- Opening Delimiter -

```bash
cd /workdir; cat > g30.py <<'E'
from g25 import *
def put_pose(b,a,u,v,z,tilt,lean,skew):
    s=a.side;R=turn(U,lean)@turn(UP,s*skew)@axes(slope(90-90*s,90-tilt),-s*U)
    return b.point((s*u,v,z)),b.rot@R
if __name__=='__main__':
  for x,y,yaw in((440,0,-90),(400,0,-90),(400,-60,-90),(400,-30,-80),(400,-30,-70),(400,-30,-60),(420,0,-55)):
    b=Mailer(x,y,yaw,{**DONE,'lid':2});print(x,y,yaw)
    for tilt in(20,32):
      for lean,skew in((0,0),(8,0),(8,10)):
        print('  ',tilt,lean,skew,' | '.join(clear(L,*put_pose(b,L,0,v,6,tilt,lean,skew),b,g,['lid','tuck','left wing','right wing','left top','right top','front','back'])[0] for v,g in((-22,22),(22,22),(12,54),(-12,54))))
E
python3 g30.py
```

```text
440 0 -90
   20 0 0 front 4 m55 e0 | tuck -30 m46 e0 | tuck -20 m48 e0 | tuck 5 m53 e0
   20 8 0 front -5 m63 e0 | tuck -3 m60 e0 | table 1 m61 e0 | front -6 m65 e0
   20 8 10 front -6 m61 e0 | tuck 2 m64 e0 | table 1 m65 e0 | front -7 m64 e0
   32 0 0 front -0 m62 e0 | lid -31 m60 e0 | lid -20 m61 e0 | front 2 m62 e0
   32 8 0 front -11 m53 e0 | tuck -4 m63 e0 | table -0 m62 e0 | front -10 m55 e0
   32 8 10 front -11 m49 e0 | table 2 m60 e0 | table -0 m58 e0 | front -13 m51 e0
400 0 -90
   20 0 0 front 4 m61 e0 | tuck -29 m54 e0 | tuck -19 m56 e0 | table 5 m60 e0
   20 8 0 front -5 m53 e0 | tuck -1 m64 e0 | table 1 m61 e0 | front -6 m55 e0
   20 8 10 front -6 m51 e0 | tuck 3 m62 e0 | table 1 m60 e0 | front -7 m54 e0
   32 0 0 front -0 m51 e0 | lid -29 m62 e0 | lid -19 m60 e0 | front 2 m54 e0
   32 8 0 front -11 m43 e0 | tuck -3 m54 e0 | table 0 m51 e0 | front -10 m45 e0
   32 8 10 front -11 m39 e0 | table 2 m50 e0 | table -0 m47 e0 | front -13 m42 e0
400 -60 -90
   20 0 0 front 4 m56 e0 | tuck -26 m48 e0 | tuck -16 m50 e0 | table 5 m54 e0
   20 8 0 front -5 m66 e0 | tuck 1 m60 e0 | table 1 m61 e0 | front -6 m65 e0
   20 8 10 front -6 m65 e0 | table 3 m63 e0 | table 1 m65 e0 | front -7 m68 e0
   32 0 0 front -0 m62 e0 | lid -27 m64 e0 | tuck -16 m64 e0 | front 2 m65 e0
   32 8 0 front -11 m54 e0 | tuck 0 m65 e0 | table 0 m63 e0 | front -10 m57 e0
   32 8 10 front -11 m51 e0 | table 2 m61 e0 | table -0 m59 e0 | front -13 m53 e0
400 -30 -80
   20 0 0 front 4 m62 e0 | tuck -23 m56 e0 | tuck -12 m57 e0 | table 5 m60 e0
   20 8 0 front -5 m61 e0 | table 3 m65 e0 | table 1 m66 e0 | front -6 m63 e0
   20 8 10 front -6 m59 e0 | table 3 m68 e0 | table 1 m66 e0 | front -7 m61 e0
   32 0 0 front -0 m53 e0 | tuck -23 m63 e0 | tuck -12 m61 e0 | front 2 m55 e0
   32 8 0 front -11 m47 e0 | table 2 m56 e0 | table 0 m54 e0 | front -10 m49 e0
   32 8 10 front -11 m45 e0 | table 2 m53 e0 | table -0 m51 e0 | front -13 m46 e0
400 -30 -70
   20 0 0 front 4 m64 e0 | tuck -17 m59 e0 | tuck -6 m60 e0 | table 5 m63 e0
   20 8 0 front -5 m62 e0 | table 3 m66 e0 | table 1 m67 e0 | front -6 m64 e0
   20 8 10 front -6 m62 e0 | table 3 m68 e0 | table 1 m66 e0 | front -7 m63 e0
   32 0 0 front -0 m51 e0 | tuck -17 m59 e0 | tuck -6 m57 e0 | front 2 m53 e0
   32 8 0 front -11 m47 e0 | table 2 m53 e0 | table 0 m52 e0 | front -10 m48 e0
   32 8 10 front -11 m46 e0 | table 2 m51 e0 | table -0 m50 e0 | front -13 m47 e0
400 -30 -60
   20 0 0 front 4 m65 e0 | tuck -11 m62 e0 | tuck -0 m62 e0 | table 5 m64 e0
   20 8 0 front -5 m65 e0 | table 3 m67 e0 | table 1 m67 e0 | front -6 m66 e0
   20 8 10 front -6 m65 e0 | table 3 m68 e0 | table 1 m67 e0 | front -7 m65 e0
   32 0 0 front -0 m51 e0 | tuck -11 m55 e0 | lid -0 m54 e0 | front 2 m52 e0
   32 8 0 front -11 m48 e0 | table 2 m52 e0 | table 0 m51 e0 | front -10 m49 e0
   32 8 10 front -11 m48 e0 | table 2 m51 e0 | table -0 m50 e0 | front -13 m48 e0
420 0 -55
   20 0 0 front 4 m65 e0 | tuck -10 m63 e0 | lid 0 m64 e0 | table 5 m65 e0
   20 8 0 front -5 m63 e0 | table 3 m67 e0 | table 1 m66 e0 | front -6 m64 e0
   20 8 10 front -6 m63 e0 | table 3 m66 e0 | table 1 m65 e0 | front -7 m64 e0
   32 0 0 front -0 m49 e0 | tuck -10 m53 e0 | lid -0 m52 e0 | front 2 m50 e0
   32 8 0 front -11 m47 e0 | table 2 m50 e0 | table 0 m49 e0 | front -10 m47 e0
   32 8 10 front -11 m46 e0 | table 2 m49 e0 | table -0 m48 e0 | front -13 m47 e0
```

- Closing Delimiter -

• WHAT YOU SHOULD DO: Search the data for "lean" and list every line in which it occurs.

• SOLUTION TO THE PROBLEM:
def put_pose(b,a,u,v,z,tilt,lean,skew):
    s=a.side;R=turn(U,lean)@turn(UP,s*skew)@axes(slope(90-90*s,90-tilt),-s*U)
      for lean,skew in((0,0),(8,0),(8,10)):
        print('  ',tilt,lean,skew,' | '.join(clear(L,*put_pose(b,L,0,v,6,tilt,lean,skew),b,g,['lid','tuck','left wing','right wing','left top','right top','front','back'])[0] for v,g in((-22,22),(22,22),(12,54),(-12,54))))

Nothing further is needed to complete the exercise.